These examples only begin to illustrate the many ways in which
the Senate relies every day on unanimous consent arrangements.
From routine requests to end a quorum call or waive the reading
of an amendment to extremely elaborate and complicated procedural "treaties," the
Senate depends on unanimous consent requests and the willingness
of Senators to agree to them.
Daily Business
The extent to which the Senate uses unanimous consent arrangements
to supplement or supplant operation of its standing rules makes
it difficult to predict with confidence what will actually take
place on the Senate floor each day. Some of the problems that
can arise in scheduling legislation and in anticipating the time
that will be consumed and the amendments that Senators will offer
during consideration of each bill already have been mentioned.
But the other proceedings that occur each day also depend on
whether the Senate decides to operate under or outside of its
rules.
The time at which the Senate convenes each day is set by a resolution
the Senate adopts at the beginning of each Congress, but that
time is often changed from day to day by unanimous consent, at
the request of the Majority Leader, to suit changing circumstances.
When the Senate does convene, and after the opening prayer, a
brief period of "leader time" is set aside for the Majority Leader
and for the Minority Leader, under a standing order also established
at the beginning of the Congress.

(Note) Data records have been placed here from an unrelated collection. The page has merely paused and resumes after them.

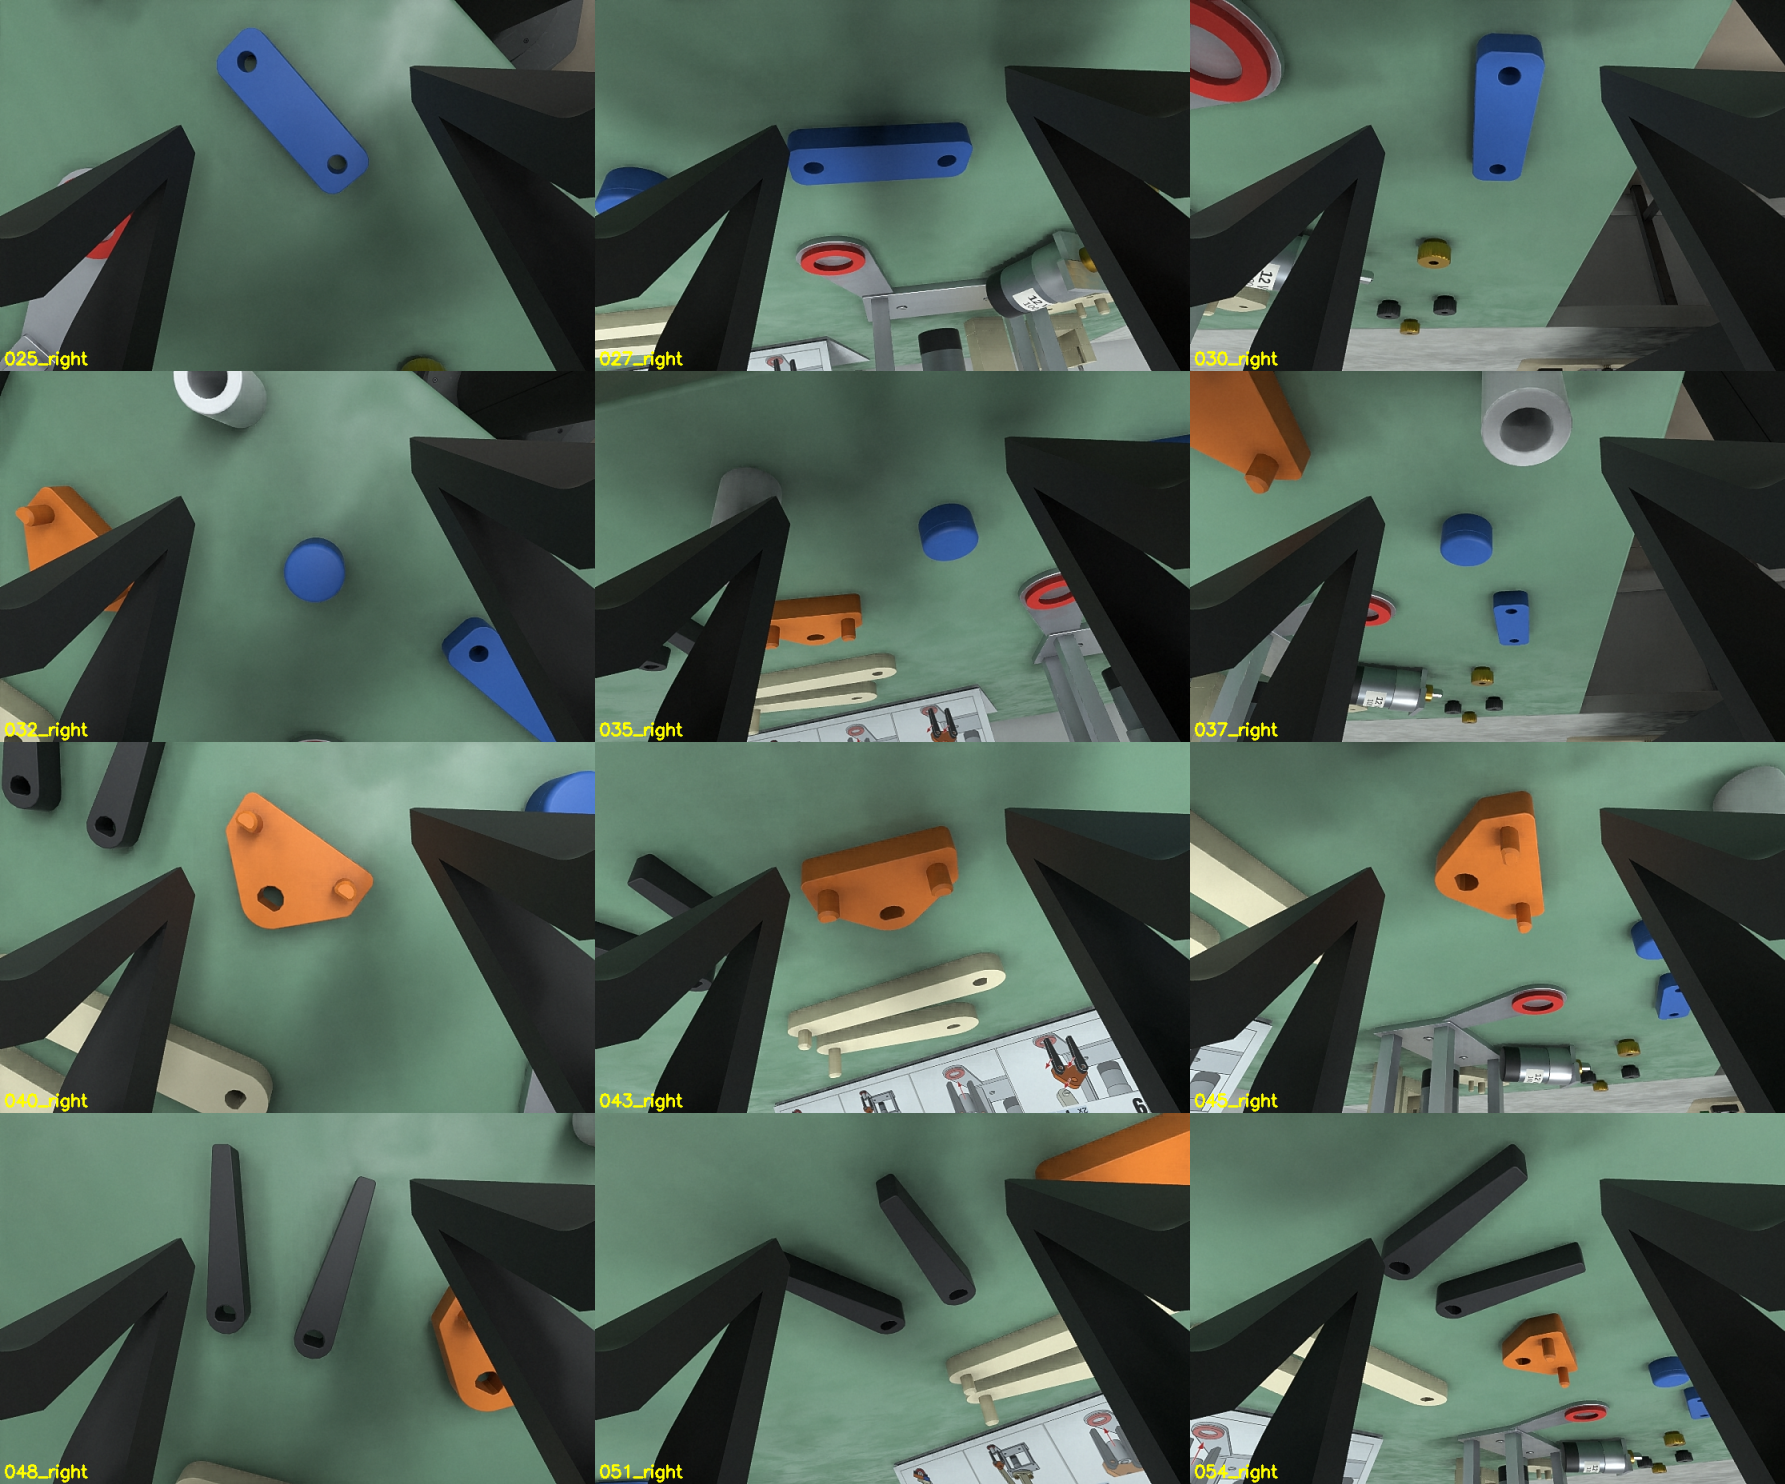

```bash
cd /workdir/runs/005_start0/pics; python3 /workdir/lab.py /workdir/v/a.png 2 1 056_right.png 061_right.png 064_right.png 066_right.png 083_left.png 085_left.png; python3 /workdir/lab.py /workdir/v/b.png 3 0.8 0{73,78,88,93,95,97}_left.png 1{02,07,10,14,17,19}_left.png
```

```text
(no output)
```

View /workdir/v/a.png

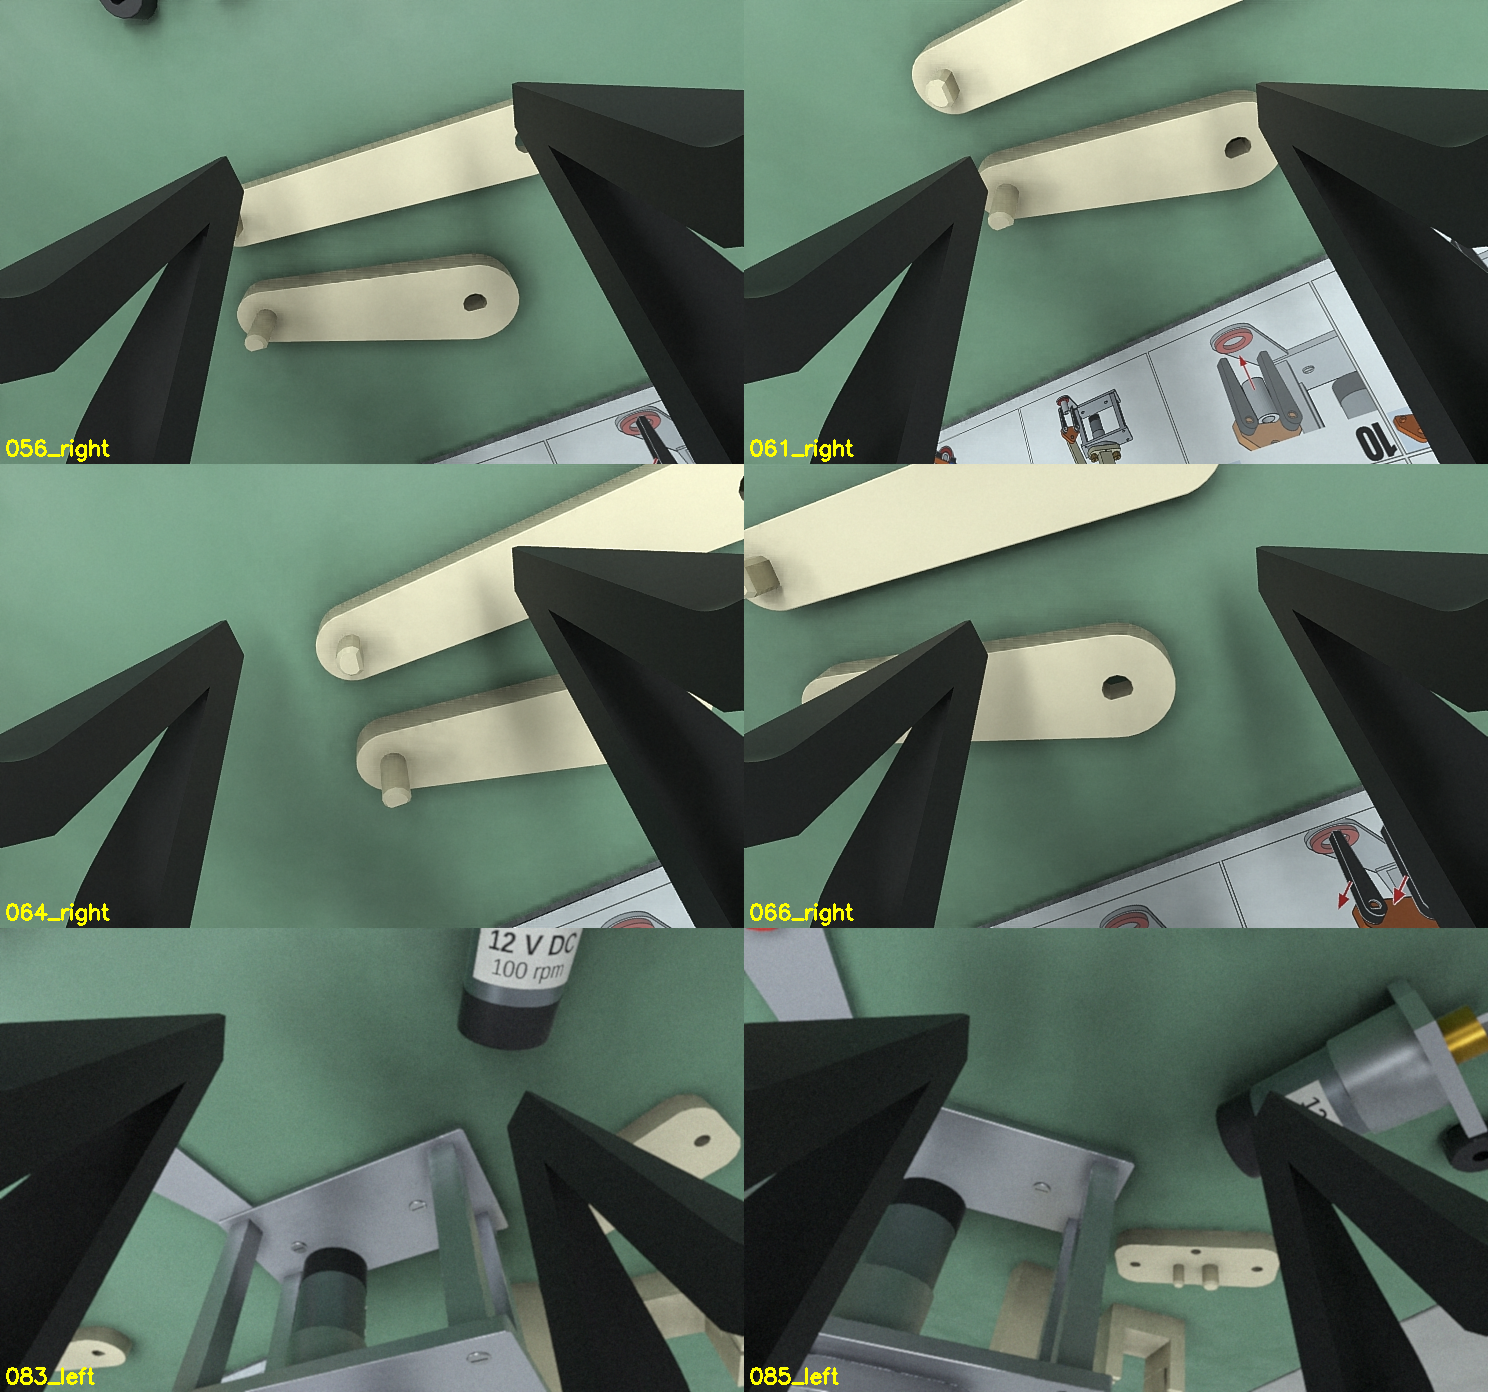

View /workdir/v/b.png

During this time, the two party
leaders may discuss the legislative schedule as well as their
views on policy issues, and they also may conduct non-controversial
business by unanimous consent.
What happens thereafter depends on whether the Senate is beginning
a new legislative day. A legislative day begins when the Senate
convenes after an adjournment and continues until the next adjournment.
When the Senate recesses at the end of a day, as it often does,
a legislative day continues for two or more calendar days. Standing
Rules VII and VIII prescribe what the Senate should do at the
beginning of each new legislative day, and one of the reasons
the Senate frequently recesses from day to day is to set aside
the requirements imposed by these rules.
Under the two standing rules, the first two hours of session
on each new legislative day are called the Morning Hour. They
are a period for conducting routine business at a predictable
time each day that does not interfere with the consideration
of major legislation. The Morning Hour begins with the transaction
of "morning business," which includes the introduction of bills
and joint resolutions and the submission of Senate and concurrent
resolutions and committee reports. During the remainder of the
Morning Hour, the Senate can act on bills on the Calendar of
Business, even voting to consider them by non-debatable motions.
At the end of the Morning Hour, the Senate resumes consideration
of the unfinished business--whatever bill, if any, was the pending
business when the Senate adjourned. In practice, the Senate very
often recesses at the end of the day, so there is no Morning
Hour on the following day of session. Instead, the Majority Leader
usually arranges by unanimous consent for "a period for transacting
routine morning business" that follows "leader time." Senators
make brief statements on whatever subjects they like during this
period, the length of which can change from day to day, depending
on the legislative schedule. Also by unanimous consent, there
may be other periods for transacting morning business during
the course of the day when there is time available and when Senators
wish to speak on subjects unrelated to the pending bill.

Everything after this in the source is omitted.